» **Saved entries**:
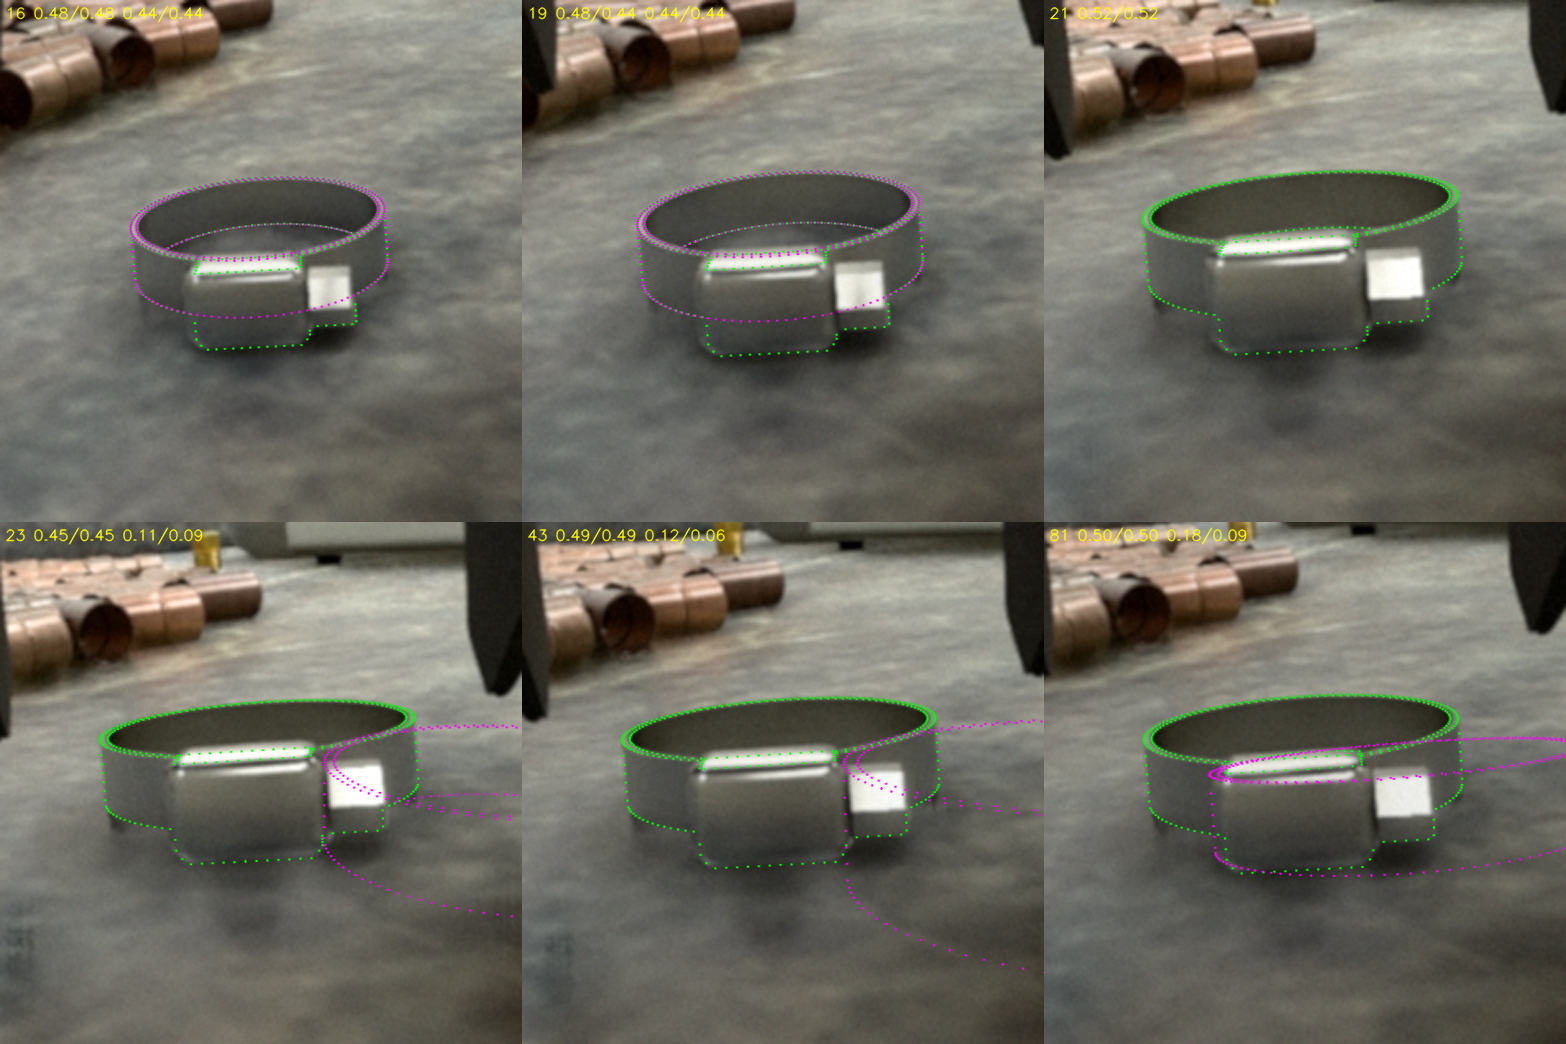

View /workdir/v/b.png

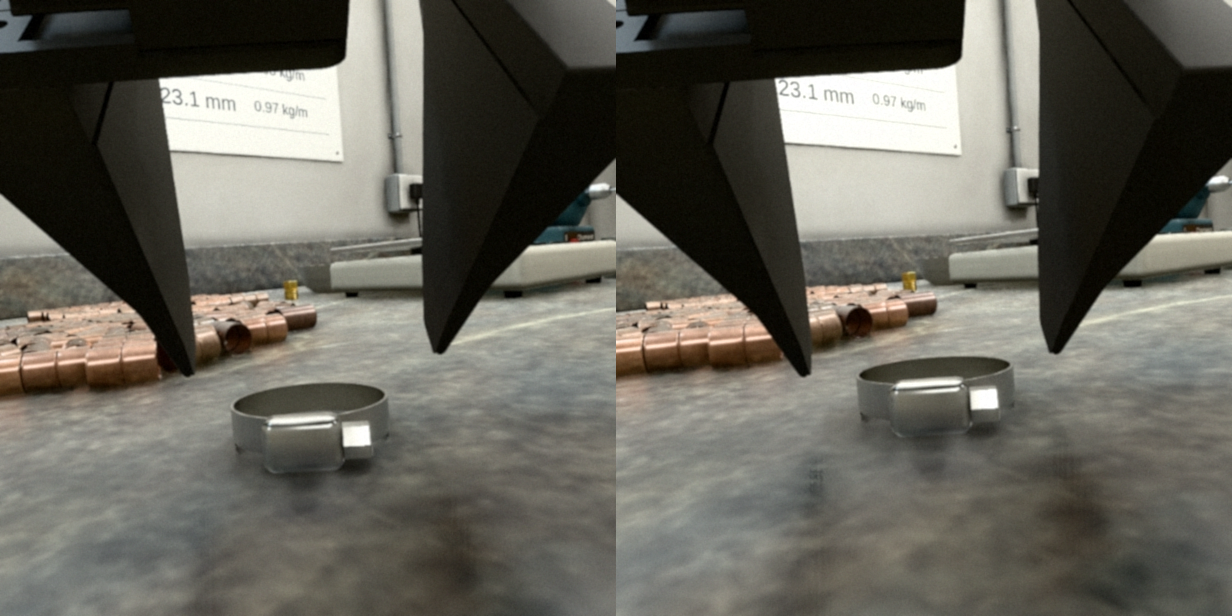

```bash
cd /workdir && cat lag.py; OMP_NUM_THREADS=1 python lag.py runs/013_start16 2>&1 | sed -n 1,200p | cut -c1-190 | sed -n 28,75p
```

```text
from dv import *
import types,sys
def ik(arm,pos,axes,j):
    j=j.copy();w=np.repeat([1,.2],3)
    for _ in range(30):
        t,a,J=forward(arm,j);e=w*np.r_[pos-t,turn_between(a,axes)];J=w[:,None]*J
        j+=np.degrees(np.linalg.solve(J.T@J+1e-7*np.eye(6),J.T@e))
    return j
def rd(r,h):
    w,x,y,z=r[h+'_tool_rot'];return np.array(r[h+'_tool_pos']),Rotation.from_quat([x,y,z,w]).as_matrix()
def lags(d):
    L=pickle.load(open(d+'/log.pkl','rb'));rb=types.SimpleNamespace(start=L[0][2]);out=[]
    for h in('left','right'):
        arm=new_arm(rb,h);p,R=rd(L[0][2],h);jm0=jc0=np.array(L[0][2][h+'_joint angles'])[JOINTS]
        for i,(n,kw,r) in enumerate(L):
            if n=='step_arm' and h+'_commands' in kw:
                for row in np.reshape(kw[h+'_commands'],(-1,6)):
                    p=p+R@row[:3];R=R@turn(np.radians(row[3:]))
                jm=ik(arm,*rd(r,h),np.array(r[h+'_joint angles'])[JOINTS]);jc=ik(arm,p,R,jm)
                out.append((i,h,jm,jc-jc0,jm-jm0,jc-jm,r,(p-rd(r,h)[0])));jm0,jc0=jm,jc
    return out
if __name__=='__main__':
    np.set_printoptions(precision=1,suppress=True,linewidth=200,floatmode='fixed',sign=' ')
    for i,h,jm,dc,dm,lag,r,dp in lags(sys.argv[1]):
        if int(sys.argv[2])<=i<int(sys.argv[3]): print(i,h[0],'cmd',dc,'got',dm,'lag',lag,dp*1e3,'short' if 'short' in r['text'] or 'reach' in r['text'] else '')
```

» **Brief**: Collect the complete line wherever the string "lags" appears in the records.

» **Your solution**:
def lags(d):
    for i,h,jm,dc,dm,lag,r,dp in lags(sys.argv[1]):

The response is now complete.